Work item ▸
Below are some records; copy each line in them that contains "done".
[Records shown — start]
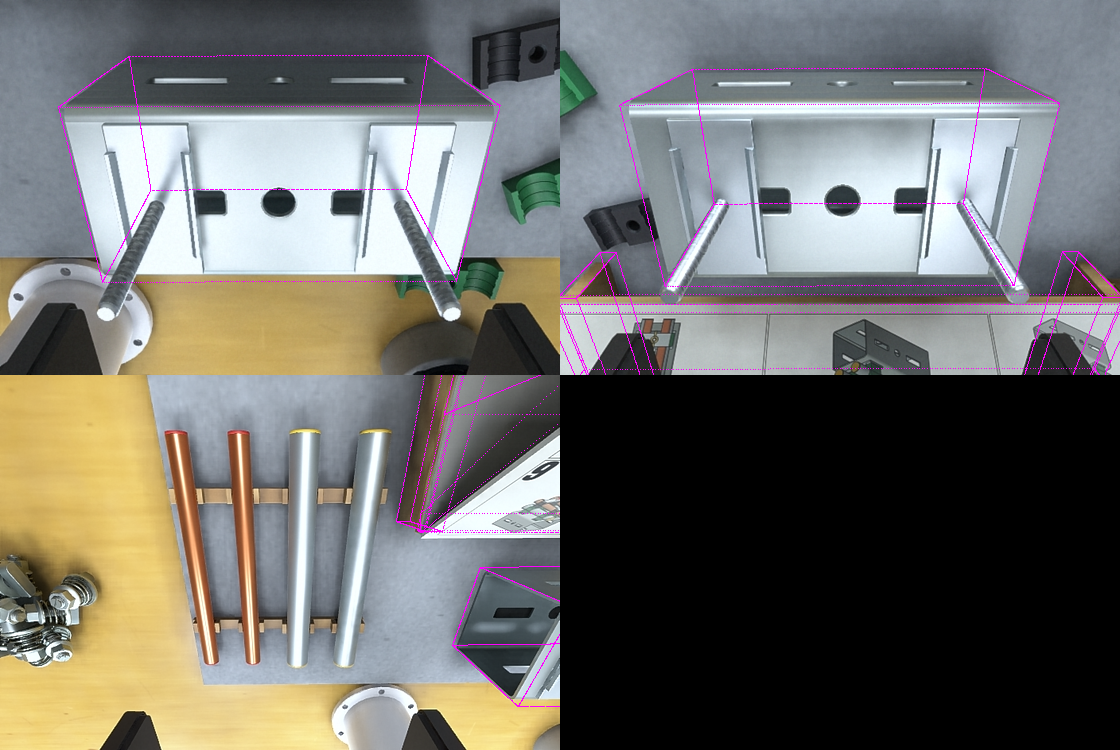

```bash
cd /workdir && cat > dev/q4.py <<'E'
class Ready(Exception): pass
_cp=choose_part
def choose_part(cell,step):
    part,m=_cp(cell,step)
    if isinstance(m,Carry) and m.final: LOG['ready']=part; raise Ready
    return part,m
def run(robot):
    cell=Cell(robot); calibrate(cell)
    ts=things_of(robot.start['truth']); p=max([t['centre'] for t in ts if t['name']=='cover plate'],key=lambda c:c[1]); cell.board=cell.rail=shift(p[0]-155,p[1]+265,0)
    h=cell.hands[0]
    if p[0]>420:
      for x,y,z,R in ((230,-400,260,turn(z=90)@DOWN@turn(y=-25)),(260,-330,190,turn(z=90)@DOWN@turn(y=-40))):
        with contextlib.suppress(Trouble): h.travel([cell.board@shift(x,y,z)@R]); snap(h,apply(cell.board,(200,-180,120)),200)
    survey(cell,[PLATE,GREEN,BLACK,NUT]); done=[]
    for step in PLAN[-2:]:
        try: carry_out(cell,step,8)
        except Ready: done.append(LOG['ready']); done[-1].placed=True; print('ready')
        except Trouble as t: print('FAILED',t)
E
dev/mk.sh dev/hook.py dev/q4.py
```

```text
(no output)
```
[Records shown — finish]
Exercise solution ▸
    survey(cell,[PLATE,GREEN,BLACK,NUT]); done=[]
        except Ready: done.append(LOG['ready']); done[-1].placed=True; print('ready')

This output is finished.